Alunos passam dias “abandonados”
Para além da ausência de direitos adquiridos com o tempo — como o pagamento de quinquênios, licença sem vencimento, entre outros — os contratados enfrentam outras adversidades,conforme docentes e também alunos. O Estado demora a concluir as contratações no início e também nos casos de reposição de vagas. Enquanto os alunos ficam sem aula, os contratados passam pela ansiedade anual por uma vaga, além de não contarem com qualquer tipo de estabilidade.

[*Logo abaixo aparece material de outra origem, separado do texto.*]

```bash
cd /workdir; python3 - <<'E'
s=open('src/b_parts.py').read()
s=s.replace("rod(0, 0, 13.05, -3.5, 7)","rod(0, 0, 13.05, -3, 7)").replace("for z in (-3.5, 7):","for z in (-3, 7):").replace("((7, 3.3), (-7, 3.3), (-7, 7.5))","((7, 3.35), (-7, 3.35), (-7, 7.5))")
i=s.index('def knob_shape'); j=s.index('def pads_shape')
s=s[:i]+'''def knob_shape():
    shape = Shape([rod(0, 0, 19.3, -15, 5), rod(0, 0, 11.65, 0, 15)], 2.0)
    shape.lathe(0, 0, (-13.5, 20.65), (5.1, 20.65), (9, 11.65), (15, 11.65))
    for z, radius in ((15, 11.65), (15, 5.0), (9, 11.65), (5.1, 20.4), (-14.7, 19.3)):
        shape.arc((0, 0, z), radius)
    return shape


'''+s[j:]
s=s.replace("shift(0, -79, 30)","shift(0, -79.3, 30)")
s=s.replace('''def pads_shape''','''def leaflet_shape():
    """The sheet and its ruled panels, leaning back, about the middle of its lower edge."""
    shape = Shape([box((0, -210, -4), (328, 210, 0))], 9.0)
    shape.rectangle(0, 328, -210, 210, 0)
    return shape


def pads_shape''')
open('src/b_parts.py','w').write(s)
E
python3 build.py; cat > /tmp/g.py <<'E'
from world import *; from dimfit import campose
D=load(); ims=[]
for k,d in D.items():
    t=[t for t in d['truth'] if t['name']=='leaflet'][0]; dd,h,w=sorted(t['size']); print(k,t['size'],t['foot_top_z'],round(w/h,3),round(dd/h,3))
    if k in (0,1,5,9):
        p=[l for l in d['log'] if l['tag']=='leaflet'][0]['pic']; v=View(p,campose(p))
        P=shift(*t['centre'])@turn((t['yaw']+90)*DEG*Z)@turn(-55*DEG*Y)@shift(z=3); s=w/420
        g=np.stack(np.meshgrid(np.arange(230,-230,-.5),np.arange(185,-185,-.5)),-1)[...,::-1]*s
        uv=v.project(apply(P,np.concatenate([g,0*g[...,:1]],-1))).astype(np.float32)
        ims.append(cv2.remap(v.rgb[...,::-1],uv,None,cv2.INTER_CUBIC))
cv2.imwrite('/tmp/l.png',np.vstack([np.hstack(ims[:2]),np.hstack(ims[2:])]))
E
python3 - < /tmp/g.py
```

Uma professora que atua em uma escola estadual da região de Venda Nova, em Belo Horizonte, que pediu anonimato, conta que o Estado costuma liberar as contratações apenas após o Carnaval, no final de fevereiro. Em caso de licença médica, a admissão de substitutos só é feita após 15 dias de afastamento. Enquanto as contratações não ocorrem, a direção da escola tenta minimizar o impacto ao aprendizado. “Se falta o professor, a vice-diretora tem um banco de atividades. Ela aplica a atividade para os alunos. Isso é algo que acontece muito. Isso compromete muito para o aluno e também para o professor. O servidor tem direito a licença de saúde. Ele adoece, mas não tem quem o substitua. Isso compromete a aprendizagem”, lamenta.
A realidade também é vivenciada pelo aluno Matheus Gabriel, de 18, que cursa o último ano do ensino médio em uma escola estadual no Centro de BH. Ele conta que já chegou a ficar três semanas sem uma das matérias por falta de profissional. “Isso já ocorreu umas três vezes. Às vezes o professor é afastado por problemas de saúde e demora até três semanas para reposição. No ano do Enem isso é ainda mais prejudicial, já temos uma pressão grande e sem professor piora”, reclama.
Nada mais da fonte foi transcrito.